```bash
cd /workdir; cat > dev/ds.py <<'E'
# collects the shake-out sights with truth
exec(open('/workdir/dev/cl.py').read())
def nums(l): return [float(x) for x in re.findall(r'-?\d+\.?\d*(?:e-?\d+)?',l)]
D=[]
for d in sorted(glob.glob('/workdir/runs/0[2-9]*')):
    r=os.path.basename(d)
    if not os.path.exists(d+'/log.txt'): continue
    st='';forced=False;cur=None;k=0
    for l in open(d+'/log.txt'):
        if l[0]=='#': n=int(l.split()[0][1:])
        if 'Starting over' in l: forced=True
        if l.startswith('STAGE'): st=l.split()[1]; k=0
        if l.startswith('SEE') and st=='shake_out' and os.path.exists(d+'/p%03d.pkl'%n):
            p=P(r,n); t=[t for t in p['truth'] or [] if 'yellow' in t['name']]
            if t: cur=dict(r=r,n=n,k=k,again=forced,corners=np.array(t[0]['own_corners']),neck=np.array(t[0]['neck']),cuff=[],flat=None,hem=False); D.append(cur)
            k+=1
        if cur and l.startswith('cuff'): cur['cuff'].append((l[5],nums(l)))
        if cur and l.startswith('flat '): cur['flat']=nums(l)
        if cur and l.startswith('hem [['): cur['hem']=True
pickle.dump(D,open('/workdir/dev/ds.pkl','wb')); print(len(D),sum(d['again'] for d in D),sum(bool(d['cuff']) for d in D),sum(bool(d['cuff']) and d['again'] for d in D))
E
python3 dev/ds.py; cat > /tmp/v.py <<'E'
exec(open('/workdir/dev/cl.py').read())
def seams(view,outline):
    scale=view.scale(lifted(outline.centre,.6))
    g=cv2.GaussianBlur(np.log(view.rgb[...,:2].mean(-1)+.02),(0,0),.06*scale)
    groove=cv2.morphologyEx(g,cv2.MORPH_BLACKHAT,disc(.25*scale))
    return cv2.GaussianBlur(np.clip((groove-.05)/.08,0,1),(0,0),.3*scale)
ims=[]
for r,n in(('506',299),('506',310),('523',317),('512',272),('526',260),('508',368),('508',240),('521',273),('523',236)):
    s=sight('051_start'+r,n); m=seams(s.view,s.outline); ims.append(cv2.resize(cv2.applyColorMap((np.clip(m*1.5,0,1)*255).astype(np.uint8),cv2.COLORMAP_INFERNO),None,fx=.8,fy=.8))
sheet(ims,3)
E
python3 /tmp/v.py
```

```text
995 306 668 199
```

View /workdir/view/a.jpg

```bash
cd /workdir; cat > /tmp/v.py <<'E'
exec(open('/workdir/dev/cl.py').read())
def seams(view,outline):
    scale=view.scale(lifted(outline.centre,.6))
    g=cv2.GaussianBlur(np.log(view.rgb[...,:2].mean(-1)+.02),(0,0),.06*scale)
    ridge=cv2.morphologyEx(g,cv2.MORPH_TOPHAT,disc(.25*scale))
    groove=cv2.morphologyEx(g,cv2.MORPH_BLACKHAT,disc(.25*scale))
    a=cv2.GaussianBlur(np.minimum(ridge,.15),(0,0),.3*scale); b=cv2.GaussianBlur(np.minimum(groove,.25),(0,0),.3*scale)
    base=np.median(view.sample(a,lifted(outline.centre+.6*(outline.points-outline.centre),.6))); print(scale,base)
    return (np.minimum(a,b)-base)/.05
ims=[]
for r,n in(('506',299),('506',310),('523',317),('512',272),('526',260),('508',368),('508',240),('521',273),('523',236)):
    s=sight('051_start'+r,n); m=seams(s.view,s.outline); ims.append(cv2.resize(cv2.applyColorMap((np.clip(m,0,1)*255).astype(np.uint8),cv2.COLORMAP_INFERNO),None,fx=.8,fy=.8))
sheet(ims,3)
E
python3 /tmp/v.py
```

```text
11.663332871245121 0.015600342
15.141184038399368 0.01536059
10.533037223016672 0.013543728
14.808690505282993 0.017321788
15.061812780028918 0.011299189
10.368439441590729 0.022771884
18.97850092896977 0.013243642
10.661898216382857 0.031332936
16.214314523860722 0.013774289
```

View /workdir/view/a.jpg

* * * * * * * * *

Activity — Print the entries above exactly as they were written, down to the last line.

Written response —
```bash
cd /workdir; cat > dev/ds.py <<'E'
# collects the shake-out sights with truth
exec(open('/workdir/dev/cl.py').read())
def nums(l): return [float(x) for x in re.findall(r'-?\d+\.?\d*(?:e-?\d+)?',l)]
D=[]
for d in sorted(glob.glob('/workdir/runs/0[2-9]*')):
    r=os.path.basename(d)
    if not os.path.exists(d+'/log.txt'): continue
    st='';forced=False;cur=None;k=0
    for l in open(d+'/log.txt'):
        if l[0]=='#': n=int(l.split()[0][1:])
        if 'Starting over' in l: forced=True
        if l.startswith('STAGE'): st=l.split()[1]; k=0
        if l.startswith('SEE') and st=='shake_out' and os.path.exists(d+'/p%03d.pkl'%n):
            p=P(r,n); t=[t for t in p['truth'] or [] if 'yellow' in t['name']]
            if t: cur=dict(r=r,n=n,k=k,again=forced,corners=np.array(t[0]['own_corners']),neck=np.array(t[0]['neck']),cuff=[],flat=None,hem=False); D.append(cur)
            k+=1
        if cur and l.startswith('cuff'): cur['cuff'].append((l[5],nums(l)))
        if cur and l.startswith('flat '): cur['flat']=nums(l)
        if cur and l.startswith('hem [['): cur['hem']=True
pickle.dump(D,open('/workdir/dev/ds.pkl','wb')); print(len(D),sum(d['again'] for d in D),sum(bool(d['cuff']) for d in D),sum(bool(d['cuff']) and d['again'] for d in D))
E
python3 dev/ds.py; cat > /tmp/v.py <<'E'
exec(open('/workdir/dev/cl.py').read())
def seams(view,outline):
    scale=view.scale(lifted(outline.centre,.6))
    g=cv2.GaussianBlur(np.log(view.rgb[...,:2].mean(-1)+.02),(0,0),.06*scale)
    groove=cv2.morphologyEx(g,cv2.MORPH_BLACKHAT,disc(.25*scale))
    return cv2.GaussianBlur(np.clip((groove-.05)/.08,0,1),(0,0),.3*scale)
ims=[]
for r,n in(('506',299),('506',310),('523',317),('512',272),('526',260),('508',368),('508',240),('521',273),('523',236)):
    s=sight('051_start'+r,n); m=seams(s.view,s.outline); ims.append(cv2.resize(cv2.applyColorMap((np.clip(m*1.5,0,1)*255).astype(np.uint8),cv2.COLORMAP_INFERNO),None,fx=.8,fy=.8))
sheet(ims,3)
E
python3 /tmp/v.py
```

```text
995 306 668 199
```

View /workdir/view/a.jpg

```bash
cd /workdir; cat > /tmp/v.py <<'E'
exec(open('/workdir/dev/cl.py').read())
def seams(view,outline):
    scale=view.scale(lifted(outline.centre,.6))
    g=cv2.GaussianBlur(np.log(view.rgb[...,:2].mean(-1)+.02),(0,0),.06*scale)
    ridge=cv2.morphologyEx(g,cv2.MORPH_TOPHAT,disc(.25*scale))
    groove=cv2.morphologyEx(g,cv2.MORPH_BLACKHAT,disc(.25*scale))
    a=cv2.GaussianBlur(np.minimum(ridge,.15),(0,0),.3*scale); b=cv2.GaussianBlur(np.minimum(groove,.25),(0,0),.3*scale)
    base=np.median(view.sample(a,lifted(outline.centre+.6*(outline.points-outline.centre),.6))); print(scale,base)
    return (np.minimum(a,b)-base)/.05
ims=[]
for r,n in(('506',299),('506',310),('523',317),('512',272),('526',260),('508',368),('508',240),('521',273),('523',236)):
    s=sight('051_start'+r,n); m=seams(s.view,s.outline); ims.append(cv2.resize(cv2.applyColorMap((np.clip(m,0,1)*255).astype(np.uint8),cv2.COLORMAP_INFERNO),None,fx=.8,fy=.8))
sheet(ims,3)
E
python3 /tmp/v.py
```

```text
11.663332871245121 0.015600342
15.141184038399368 0.01536059
10.533037223016672 0.013543728
14.808690505282993 0.017321788
15.061812780028918 0.011299189
10.368439441590729 0.022771884
18.97850092896977 0.013243642
10.661898216382857 0.031332936
16.214314523860722 0.013774289
```

View /workdir/view/a.jpg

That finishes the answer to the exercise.